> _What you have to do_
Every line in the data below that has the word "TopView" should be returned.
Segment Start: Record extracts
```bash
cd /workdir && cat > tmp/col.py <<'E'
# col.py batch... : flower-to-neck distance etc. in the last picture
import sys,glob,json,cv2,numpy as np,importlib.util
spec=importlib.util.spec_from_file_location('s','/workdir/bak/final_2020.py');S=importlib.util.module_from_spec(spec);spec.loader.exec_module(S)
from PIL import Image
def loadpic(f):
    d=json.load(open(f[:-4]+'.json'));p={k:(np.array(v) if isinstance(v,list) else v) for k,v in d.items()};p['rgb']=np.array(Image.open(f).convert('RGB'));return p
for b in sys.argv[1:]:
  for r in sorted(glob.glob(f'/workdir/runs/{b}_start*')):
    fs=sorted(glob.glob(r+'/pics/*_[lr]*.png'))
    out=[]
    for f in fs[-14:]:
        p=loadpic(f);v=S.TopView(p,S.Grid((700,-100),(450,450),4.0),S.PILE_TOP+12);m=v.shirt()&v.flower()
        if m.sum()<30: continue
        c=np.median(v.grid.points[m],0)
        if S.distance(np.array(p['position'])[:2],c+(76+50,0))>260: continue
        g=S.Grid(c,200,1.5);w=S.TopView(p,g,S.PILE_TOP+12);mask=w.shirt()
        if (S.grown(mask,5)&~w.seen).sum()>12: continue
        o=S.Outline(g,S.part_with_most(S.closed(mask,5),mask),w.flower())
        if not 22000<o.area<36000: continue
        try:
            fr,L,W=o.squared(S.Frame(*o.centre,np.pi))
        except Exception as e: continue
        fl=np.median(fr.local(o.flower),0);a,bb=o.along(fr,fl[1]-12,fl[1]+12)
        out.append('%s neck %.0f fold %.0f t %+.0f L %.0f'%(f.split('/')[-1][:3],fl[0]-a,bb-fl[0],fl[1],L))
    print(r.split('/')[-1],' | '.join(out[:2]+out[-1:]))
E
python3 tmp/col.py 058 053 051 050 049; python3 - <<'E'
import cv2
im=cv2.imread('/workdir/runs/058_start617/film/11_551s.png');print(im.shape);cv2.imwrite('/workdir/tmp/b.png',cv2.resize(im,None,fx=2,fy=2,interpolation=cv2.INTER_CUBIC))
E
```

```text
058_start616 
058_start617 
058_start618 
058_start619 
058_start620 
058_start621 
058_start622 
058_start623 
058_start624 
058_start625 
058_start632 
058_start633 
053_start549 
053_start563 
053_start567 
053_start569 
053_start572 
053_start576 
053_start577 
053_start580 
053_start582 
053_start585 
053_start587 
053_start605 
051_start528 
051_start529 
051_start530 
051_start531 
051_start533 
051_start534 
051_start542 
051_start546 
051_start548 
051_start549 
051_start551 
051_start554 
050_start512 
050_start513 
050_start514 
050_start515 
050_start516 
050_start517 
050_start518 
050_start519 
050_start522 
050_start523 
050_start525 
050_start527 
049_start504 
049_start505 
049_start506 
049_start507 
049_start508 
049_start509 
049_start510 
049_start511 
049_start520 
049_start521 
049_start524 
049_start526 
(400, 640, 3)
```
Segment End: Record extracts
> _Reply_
        p=loadpic(f);v=S.TopView(p,S.Grid((700,-100),(450,450),4.0),S.PILE_TOP+12);m=v.shirt()&v.flower()
        g=S.Grid(c,200,1.5);w=S.TopView(p,g,S.PILE_TOP+12);mask=w.shirt()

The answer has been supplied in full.